I bring the mouthpiece up. “Justine Meade.” As I’m about to embrace this stranger for the better part of the day, I offer him my hand.
He takes my hand in his leather-gloved mitt, an oyster in a black shell, then brings my hands around his middle. “Hang on tight. We’ll catch that son of a bitch.”
* * *
Mack doesn’t know how long they have been going. He only knows that it is time for dinner. His dinner. His kibble, which he can see in its plastic bag on the floor of the side of the cab where Justine should be, is tantalizingly out of reach. It would be nice to have a lap of water. His Shetland sheepdog ancestors knew about privation as they rounded up sheep on the rocky hillside, but he’s a domestic house dog and quite used to routine. Dinner at six. Water all day long. If he were any other dog, he might take himself down from the bunk and go help himself, ripping into the flimsy plastic with sharp teeth. But Mack is not just any other dog. He is a well-trained dog. One of his first lessons was in don’touch. Stare at that kibble in the bowl all you want, but don’touch it until given the word. Don’touch the garbage pail, despite its temptations. Justine once left a package of cold cuts on the kitchen table, an easy reach from his back legs, but he disdained touching it, although he spent the day staring at it in futile hope that it would fall off the table and become fair game. Justine hadn’t said don’touch, but he’d never reach for anything on a table anyway.

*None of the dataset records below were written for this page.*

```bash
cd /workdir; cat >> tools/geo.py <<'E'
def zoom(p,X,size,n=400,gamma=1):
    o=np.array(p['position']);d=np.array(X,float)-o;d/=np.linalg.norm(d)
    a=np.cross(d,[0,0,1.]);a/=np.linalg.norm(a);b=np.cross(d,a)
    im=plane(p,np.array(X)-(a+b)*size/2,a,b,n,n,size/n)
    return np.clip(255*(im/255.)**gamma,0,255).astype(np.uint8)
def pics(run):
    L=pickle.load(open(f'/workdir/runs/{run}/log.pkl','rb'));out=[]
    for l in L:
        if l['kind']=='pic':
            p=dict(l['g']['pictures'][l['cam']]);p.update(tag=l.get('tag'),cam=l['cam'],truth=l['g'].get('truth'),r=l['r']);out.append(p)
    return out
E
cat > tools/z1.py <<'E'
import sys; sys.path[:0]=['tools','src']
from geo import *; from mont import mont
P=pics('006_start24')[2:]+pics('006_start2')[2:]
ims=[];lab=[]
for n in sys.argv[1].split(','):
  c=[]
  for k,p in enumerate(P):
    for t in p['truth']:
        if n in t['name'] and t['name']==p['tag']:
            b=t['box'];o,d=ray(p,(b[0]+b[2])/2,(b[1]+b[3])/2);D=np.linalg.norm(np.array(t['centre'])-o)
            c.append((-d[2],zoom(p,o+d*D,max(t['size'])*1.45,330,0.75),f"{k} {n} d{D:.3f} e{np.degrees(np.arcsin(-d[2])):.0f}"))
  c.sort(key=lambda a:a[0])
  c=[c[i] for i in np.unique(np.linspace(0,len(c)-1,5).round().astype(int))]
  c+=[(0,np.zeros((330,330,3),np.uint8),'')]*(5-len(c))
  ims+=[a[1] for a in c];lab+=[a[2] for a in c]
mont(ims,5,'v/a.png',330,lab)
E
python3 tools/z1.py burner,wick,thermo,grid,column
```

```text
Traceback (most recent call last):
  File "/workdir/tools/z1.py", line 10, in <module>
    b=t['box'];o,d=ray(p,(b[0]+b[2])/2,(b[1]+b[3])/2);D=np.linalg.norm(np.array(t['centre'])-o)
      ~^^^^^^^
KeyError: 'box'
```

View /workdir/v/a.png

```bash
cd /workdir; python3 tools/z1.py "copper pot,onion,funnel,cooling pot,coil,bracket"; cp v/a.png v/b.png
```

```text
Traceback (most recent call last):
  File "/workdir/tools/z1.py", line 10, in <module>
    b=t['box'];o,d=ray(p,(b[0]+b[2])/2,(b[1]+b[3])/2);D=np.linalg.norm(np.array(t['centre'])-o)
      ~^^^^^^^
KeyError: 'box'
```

Artie keeps staring at his cell. Mack knows that it’s called cell because Justine has taught him to fetch it when she’s in one room and the cell is singing in another. Artie’s cell doesn’t sing; it makes a sound like a miniature truck horn: blat blat blat; blat blat blat. Artie thumbs it quiet. He doesn’t speak to it. But each time it honks, Artie looks at it.